Diverse Strategies to Increase Women’s Economic Participation

Participants at a recent capacity building workshop for women's chambers in South Asia.
Participants at a recent capacity building workshop for women’s chambers in South Asia.

At CIPE, we take a systemic and institutional approach to supporting entrepreneurship. Systemic in that unlike other organizations, rather than providing training or microloans to individual entrepreneurs, we seek to understand the policy barriers that often make it difficult to register firms, access credit, or conduct business. Institutional in that we support the efforts of civil society organizations – chambers of commerce and business associations – that seek to engage and advocate with policymakers to eliminate those barriers.

In the case of promoting women entrepreneurs, CIPE has focused in a wide range of countries on building the capacity and strengthening the governance of women’s chambers and association, thus making them more effective participants in that advocacy process.

Recently, a group of CIPE staffers took part in an informal email discussion that illuminates certain aspects of our approach to working with these organizations, which we wanted to share with readers of this blog. The conversation began when Julie Mancuso, Program Officer for Africa, wrote to several of her colleagues: “I am curious as to best models for women’s chambers and whether separate is usually better. Should women be engaged ideally through a strong local chamber, rather than starting their own, organized primarily around gender? Is this an area of debate or is there an agreed-upon model one way or the other?” Her specific question concerned her work with a coalition of women’s business associations that are weighing the relative merits of creating their own chamber or operating under the umbrella of the national chamber.

Based on CIPE’s recent work with a network of women’s chambers and associations in South Asia, my response was that “there is no one, or right, answer to that question.”

In the South Asia program, CIPE is working with representatives of women’s chambers, and with women board members of the “mainstream” (male-dominated) chambers.
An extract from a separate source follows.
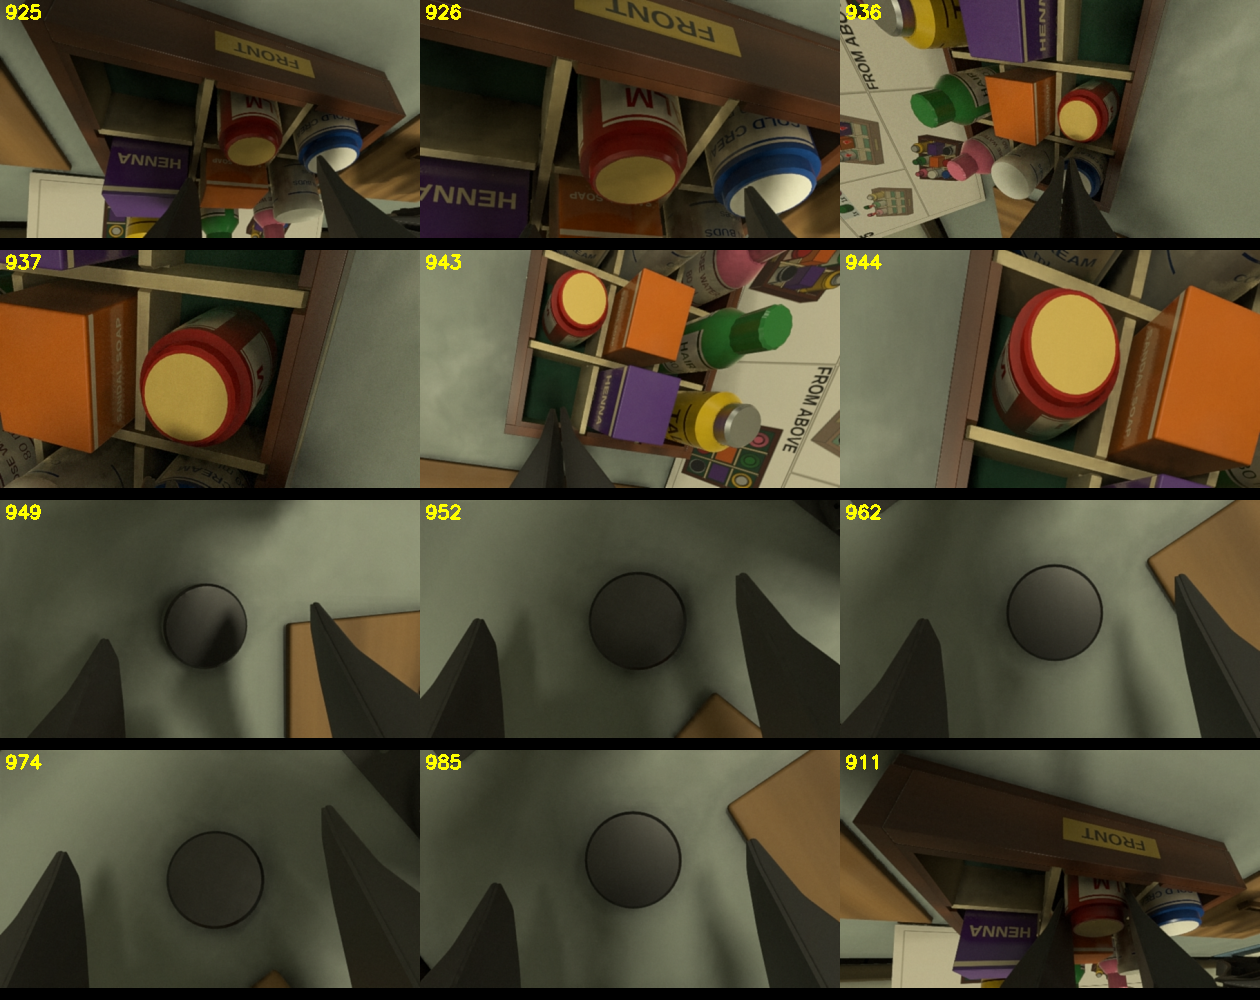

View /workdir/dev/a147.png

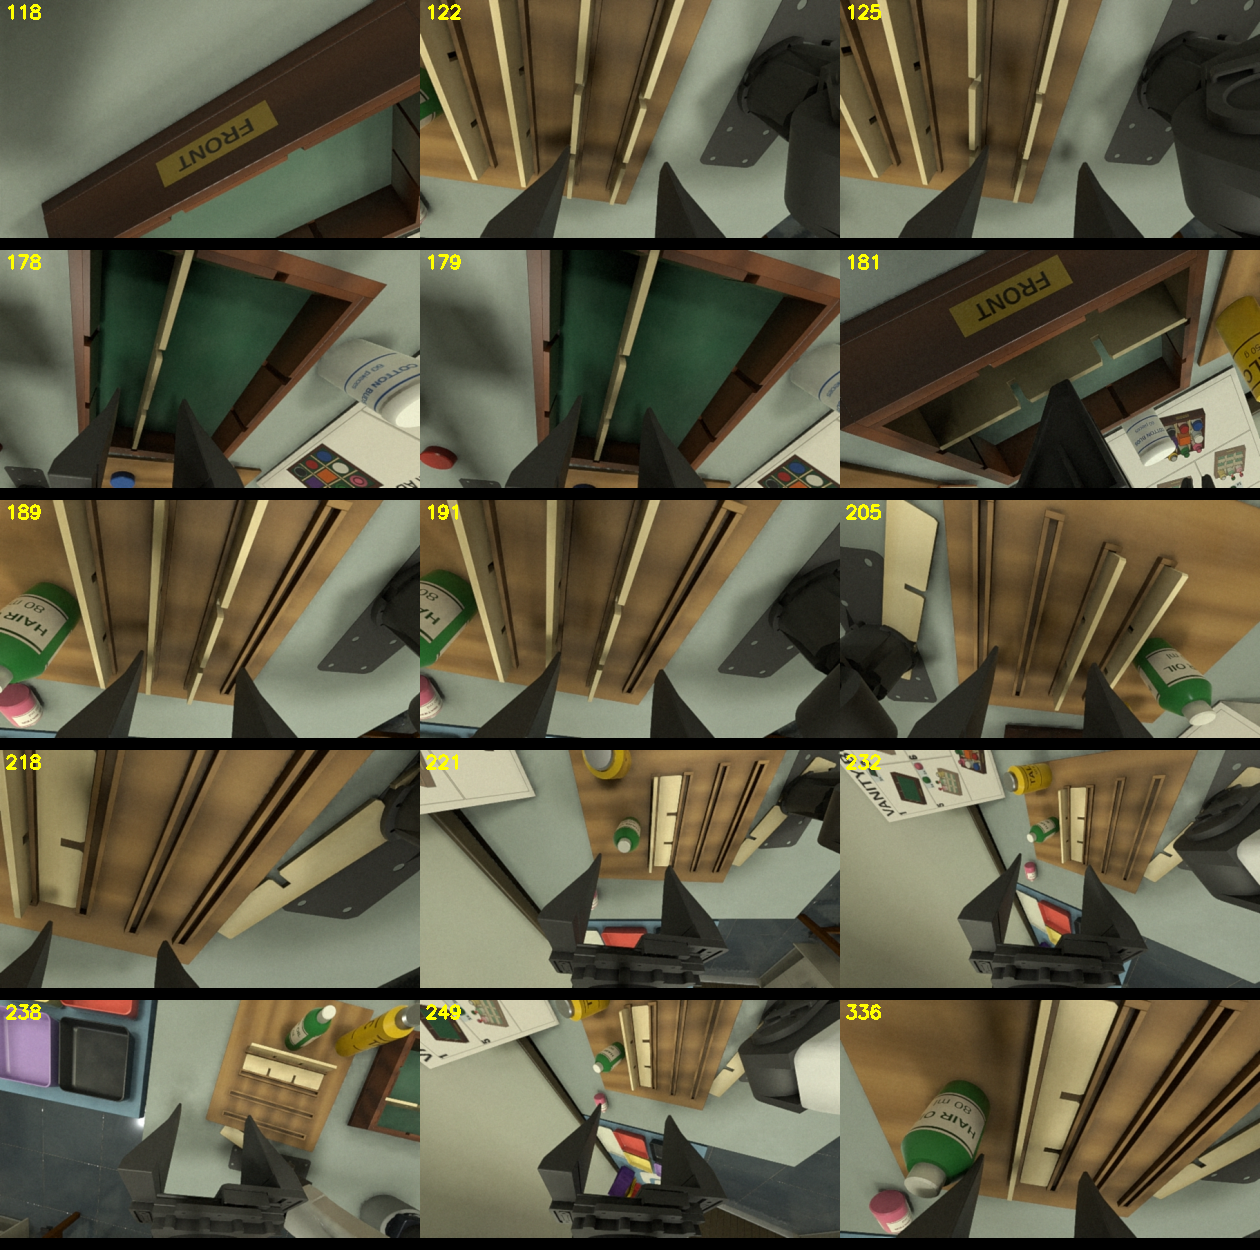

Separate women’s chambers can be better because they allow the organization to focus on the needs of women-owned business, and on the policy barriers that prevent women-owned business from flourishing.

On the other hand, increasing the role of women in mainstream chambers demonstrates that they can play leading roles in the business community as a whole, and helps ensures that the voice of women entrepreneurs figures into the mainstream policy dialogue. For an example, one can look at CIPE’s efforts to change the law on chambers in Pakistan, which both gave women the right to start their own chambers, and also mandated that women sit on the boards of the regional chambers. It all depends on the partners’ vision for what they seek to achieve.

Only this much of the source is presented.